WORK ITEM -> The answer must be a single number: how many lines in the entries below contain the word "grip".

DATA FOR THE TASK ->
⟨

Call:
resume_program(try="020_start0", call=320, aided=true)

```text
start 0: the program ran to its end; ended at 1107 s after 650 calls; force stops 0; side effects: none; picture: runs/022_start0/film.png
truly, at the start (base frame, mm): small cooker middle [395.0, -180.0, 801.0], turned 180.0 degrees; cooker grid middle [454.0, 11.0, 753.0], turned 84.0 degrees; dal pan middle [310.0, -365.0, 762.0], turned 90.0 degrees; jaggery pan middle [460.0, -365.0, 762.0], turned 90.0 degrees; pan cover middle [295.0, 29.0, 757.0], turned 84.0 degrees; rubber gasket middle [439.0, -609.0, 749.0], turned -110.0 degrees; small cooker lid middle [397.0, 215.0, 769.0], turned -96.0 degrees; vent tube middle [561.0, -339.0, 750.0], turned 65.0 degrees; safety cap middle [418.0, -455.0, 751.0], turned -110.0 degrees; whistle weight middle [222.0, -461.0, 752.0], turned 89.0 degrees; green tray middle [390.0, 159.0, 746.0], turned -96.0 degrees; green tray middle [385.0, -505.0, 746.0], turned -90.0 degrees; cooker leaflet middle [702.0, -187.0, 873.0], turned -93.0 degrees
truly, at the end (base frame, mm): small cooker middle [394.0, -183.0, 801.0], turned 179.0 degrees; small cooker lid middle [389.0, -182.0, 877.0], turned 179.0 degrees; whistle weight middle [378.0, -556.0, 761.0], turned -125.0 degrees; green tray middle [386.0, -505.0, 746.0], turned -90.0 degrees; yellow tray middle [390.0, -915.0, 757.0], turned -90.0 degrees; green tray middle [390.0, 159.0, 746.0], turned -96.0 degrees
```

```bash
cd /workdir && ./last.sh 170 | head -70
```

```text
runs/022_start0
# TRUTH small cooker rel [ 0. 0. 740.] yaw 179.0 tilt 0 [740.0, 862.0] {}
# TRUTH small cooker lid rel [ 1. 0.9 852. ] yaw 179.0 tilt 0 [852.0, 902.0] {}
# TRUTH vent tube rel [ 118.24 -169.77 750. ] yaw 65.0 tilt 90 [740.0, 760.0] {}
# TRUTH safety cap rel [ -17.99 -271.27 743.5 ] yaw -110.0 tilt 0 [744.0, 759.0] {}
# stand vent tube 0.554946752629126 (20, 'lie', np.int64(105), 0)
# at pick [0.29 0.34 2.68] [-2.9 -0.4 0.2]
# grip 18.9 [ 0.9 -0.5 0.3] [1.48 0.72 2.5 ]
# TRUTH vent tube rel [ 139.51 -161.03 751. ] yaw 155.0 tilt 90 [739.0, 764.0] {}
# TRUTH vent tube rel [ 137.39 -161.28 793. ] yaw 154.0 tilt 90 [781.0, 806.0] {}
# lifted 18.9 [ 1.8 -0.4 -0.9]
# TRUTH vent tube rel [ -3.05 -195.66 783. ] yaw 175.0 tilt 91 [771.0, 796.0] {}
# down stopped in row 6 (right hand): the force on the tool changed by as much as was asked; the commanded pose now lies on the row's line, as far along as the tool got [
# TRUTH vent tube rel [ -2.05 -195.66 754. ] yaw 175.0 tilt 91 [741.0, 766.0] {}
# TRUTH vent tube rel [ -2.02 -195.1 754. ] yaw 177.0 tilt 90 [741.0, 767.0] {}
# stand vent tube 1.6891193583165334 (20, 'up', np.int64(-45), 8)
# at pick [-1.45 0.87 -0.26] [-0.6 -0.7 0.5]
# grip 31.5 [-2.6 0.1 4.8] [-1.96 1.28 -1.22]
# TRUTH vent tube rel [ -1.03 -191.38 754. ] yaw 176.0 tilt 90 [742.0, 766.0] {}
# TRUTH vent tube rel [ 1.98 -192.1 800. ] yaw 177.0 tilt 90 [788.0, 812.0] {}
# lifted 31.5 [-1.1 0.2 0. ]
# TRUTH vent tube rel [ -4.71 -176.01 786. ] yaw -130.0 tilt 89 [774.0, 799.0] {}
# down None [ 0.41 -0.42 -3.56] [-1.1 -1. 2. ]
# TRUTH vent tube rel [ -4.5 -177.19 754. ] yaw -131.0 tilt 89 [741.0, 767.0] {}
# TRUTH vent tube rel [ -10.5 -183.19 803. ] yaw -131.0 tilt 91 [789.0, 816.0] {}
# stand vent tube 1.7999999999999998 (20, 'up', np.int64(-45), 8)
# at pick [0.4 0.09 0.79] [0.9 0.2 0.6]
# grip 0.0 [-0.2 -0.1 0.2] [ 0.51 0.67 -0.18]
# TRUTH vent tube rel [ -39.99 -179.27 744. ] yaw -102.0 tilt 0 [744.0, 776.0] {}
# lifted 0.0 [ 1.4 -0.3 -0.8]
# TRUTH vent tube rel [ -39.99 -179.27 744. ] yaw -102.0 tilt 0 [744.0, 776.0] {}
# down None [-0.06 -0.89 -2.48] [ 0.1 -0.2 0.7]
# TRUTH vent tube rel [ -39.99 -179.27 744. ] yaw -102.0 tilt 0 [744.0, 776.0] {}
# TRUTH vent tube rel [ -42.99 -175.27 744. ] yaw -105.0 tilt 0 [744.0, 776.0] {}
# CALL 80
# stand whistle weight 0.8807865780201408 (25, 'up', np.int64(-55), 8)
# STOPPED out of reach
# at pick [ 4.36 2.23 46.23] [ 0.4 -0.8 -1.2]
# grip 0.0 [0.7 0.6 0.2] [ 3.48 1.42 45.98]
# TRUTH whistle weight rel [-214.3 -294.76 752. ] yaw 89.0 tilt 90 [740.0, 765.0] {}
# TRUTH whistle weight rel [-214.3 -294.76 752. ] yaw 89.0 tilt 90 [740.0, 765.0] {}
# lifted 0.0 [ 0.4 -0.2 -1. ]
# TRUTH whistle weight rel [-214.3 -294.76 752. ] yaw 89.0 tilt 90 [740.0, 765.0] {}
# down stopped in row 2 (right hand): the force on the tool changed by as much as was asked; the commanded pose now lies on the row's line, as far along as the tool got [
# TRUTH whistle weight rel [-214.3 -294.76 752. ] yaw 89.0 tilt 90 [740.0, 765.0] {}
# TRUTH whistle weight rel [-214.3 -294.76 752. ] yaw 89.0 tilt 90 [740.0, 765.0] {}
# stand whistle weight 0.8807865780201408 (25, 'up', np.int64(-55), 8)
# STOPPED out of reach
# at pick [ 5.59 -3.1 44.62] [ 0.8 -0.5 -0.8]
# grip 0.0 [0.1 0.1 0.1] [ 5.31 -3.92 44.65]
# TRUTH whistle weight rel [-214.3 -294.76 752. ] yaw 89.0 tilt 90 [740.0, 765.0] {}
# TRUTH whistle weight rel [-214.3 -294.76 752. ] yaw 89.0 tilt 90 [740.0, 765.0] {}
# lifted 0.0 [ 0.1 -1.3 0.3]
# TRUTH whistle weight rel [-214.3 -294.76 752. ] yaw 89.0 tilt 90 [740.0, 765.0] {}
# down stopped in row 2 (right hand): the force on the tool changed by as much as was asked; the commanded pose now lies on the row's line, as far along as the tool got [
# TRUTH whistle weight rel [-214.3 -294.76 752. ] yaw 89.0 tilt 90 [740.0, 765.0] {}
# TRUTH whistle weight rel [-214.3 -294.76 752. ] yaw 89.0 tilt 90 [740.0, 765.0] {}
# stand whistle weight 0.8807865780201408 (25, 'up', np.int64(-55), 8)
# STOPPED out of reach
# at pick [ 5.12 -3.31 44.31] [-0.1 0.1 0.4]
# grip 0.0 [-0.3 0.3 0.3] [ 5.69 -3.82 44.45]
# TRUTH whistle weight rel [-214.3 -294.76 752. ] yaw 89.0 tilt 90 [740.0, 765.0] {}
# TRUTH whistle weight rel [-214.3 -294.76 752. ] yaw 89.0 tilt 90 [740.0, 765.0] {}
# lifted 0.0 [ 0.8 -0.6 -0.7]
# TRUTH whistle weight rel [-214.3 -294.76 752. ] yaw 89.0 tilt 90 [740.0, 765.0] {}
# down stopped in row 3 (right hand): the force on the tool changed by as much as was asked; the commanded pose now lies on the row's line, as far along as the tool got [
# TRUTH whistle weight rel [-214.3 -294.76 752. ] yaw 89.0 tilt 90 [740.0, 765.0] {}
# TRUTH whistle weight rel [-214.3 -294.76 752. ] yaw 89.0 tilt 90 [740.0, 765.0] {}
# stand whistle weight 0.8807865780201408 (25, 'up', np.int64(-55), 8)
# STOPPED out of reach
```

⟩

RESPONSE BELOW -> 6